What causes have produced the class that is permanently poor? What has just been said of nations, is true also of individuals.

First, there are natural and organic causes of poverty. Some men are born into the midst of want, ignorance, idleness, filthiness, intemperance, vice, crime; their earliest associations are debasing, their companions bad. They are born into the Iceland of society, into the frigid zone, some of them under the very pole-star of want. Such men are born and bred under the greatest disadvantages. Every star in their horoscope has a malignant aspect, and sheds disastrous influence. I do not remember five men in New England, from that class, becoming distinguished in any manly pursuit,--not five. Almost all of our great men and our rich men came from the comfortable class, none from the miserable. The old poverty is parent of new poverty. It takes at least two generations to outgrow the pernicious influence of such circumstances.

Then much of the permanent poverty comes from the lack of ability, power of body and of mind. In that Iceland of society men are commonly born with a feeble organization, and bred under every physical disadvantage; the man is physically weak, or else runs to muscle and not brain, and so is mentally weak. His feebleness is the result of the poverty of his fathers, and his own want in childhood. The oak tree grows tall and large in a rich valley, stunted, small, and scrubby on the barren sand.

Again this class of men increase most rapidly in numbers.

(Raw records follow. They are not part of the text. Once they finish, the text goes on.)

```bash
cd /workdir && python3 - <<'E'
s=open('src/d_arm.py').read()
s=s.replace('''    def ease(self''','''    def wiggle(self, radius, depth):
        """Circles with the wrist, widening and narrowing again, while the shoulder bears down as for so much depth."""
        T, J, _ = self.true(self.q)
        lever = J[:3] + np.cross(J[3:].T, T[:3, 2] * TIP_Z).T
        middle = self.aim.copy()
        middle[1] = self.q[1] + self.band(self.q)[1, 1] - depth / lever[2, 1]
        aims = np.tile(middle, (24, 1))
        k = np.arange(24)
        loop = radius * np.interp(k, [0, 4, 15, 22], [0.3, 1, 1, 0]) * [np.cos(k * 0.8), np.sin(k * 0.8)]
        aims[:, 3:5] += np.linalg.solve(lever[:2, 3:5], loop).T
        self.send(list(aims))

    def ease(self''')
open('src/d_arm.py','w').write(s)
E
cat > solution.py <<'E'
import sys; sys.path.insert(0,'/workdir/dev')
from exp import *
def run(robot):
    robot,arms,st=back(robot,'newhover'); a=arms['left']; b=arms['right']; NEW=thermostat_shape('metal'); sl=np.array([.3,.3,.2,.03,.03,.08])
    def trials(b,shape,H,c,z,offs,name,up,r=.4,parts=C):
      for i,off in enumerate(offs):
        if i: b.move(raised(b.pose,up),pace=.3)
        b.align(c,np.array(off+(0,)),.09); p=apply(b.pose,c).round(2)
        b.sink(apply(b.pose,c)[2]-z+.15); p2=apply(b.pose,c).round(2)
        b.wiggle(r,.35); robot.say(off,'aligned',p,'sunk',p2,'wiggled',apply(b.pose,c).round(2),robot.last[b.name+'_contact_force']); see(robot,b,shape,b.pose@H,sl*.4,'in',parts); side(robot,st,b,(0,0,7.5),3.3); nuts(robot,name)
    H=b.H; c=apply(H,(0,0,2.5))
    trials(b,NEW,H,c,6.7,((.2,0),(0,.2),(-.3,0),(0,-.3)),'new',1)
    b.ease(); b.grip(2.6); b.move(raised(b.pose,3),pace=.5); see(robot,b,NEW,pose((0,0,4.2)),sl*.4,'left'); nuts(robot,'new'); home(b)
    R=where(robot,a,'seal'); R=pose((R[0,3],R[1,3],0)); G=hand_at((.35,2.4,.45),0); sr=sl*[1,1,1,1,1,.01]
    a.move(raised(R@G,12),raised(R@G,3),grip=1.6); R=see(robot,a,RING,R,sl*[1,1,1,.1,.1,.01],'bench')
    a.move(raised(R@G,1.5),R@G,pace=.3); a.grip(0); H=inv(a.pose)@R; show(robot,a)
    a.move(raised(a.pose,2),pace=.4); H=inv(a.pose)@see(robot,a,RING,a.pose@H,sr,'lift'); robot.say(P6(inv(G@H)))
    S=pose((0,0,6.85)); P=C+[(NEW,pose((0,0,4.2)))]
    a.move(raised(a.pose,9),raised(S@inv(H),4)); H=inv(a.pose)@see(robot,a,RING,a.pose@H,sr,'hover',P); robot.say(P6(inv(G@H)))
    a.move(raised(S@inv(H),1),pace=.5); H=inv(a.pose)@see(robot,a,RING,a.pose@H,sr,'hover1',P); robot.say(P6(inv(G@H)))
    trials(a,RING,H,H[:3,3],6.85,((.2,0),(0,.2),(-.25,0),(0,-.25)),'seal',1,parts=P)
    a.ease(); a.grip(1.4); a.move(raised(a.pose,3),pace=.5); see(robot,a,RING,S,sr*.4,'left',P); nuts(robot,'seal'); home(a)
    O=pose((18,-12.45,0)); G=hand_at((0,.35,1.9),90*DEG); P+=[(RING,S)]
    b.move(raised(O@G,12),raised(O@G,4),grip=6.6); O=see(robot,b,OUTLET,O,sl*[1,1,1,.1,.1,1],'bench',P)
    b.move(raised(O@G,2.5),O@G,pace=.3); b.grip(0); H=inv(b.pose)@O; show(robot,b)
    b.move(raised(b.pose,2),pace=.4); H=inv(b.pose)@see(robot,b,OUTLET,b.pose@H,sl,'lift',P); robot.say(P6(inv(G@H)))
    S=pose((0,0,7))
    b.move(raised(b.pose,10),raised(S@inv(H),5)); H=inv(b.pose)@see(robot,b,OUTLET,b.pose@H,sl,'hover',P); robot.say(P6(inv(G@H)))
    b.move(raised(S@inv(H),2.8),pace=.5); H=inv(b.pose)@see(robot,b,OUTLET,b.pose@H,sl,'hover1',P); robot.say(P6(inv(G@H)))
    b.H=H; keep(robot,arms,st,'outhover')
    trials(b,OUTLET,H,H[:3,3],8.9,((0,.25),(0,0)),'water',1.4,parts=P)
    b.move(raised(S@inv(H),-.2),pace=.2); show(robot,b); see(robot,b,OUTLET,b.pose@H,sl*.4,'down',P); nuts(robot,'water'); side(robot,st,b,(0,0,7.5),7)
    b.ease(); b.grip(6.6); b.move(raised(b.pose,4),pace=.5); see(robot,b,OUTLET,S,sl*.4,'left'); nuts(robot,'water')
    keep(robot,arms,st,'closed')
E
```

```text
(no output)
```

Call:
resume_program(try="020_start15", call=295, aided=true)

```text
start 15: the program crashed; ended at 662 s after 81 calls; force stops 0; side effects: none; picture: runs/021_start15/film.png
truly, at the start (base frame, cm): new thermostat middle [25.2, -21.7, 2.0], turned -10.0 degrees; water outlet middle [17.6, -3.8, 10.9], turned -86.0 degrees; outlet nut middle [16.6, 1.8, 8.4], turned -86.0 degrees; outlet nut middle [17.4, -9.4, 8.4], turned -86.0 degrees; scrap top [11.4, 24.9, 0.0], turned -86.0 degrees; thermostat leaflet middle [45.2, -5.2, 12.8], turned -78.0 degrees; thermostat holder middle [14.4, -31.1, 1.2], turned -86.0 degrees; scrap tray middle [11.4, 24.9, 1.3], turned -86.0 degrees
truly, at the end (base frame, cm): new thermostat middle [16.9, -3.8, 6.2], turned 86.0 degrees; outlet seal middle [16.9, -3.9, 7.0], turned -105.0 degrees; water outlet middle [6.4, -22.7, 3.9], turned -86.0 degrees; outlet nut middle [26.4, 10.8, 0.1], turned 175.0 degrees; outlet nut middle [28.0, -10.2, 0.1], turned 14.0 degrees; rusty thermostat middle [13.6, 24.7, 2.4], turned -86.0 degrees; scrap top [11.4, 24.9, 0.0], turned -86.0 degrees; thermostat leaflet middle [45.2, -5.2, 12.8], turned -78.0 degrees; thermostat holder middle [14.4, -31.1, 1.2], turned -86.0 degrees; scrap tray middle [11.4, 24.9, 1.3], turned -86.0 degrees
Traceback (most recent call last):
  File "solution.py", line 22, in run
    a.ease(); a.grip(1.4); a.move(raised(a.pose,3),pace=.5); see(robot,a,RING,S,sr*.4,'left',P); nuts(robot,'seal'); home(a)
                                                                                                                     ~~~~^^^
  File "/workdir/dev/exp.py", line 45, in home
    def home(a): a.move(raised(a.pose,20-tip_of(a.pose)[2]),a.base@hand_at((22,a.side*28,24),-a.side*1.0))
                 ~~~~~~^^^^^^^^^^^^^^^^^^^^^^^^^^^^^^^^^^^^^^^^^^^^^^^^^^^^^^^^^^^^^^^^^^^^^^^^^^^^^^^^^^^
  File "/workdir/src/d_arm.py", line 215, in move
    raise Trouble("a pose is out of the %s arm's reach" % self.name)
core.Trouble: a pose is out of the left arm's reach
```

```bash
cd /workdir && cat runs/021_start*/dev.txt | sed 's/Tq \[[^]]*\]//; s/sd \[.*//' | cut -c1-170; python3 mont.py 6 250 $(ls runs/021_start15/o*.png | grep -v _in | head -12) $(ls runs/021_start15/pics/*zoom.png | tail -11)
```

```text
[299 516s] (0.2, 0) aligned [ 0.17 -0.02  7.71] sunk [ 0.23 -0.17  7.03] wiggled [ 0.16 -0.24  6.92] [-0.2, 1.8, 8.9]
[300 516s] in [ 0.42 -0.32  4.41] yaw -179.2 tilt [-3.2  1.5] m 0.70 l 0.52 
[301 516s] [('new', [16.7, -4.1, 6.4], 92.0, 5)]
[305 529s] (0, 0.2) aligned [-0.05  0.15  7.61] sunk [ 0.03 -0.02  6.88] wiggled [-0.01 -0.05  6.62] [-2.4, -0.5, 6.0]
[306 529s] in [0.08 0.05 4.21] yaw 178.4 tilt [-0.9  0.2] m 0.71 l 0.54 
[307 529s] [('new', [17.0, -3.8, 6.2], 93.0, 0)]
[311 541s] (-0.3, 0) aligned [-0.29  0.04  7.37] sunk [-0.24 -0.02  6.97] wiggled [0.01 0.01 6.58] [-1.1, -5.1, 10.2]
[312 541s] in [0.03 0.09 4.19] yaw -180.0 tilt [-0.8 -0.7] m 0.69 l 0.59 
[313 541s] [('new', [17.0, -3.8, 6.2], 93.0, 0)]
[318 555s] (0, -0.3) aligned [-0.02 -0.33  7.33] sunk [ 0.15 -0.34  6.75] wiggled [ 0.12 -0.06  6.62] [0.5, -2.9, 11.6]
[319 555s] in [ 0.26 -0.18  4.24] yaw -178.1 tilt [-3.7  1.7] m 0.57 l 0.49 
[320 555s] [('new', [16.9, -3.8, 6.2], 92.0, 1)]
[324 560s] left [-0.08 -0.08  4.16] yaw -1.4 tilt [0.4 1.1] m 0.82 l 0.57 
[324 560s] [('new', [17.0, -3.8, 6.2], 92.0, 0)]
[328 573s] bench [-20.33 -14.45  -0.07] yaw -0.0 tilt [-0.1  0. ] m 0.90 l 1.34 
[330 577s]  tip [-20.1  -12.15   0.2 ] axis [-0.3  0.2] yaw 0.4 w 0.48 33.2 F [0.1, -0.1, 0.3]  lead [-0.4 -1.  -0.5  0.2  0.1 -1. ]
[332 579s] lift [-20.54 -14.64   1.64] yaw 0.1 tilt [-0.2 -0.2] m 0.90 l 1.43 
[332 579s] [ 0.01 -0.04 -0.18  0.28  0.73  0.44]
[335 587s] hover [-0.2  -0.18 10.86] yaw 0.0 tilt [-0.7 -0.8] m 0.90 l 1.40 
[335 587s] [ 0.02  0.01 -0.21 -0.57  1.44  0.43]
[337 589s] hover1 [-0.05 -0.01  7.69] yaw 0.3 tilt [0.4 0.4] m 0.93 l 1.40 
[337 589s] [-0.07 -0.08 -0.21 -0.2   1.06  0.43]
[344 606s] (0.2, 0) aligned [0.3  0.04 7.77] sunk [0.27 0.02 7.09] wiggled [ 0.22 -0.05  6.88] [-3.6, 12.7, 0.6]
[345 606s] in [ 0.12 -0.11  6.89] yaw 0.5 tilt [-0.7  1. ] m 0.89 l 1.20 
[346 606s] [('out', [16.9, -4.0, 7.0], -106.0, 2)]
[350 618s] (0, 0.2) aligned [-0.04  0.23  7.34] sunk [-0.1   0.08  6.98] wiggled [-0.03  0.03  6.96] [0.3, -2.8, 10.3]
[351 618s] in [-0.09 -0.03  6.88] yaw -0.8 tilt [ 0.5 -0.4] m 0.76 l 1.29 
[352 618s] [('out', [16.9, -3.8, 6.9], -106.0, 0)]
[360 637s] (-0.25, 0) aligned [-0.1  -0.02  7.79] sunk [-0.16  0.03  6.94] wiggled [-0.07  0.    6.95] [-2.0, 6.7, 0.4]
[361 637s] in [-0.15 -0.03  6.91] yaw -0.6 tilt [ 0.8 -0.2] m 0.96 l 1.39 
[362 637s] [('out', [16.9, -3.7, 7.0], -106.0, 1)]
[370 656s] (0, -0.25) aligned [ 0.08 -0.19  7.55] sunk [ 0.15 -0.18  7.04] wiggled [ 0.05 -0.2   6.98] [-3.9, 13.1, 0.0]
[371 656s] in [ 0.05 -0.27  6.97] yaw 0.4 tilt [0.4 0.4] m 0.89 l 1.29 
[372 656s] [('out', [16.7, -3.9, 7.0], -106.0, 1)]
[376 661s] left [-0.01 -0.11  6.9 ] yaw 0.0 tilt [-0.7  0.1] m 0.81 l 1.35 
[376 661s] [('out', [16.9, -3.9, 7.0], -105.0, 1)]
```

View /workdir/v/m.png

When the poor man has not half enough to fill his own mouth, and clothe his own back, other backs are added, other mouths opened. He abounds in nothing but naked and hungry children.

Further still, he has not so good a chance as the comfortable to get education and general development. A rude man, with superior abilities, in this century, will often be distanced by the well-trained man who started at birth with inferior powers. But if the rude man begin with inferior abilities, inferior circumstances, encumbered also with a load becoming rapidly more burdensome, you see under what accumulated disadvantages he labors all his life. So to the first natural and organic cause of poverty, his untoward position in society; to the second, his inferior ability; and to the third, the increase of his family, excessively rapid, we must add a fourth cause, his inferior development. An ignorant man, who is also weak in body, and besides that, starts with every disadvantage, his burdens annually increasing, may be expected to continue a poor man. It is only in most extraordinary cases that it turns out otherwise.

To these causes we must add what comes therefrom as their joint result: idleness, by which the poor waste their time; thriftlessness and improvidence, by which they lose their opportunities and squander their substance. The poor are seldom so economical as the rich; it is so with children, they spoil the furniture, soil and rend their garments, put things to a wasteful use, consume heedlessly and squander, careless of to-morrow. The poor are the children of society.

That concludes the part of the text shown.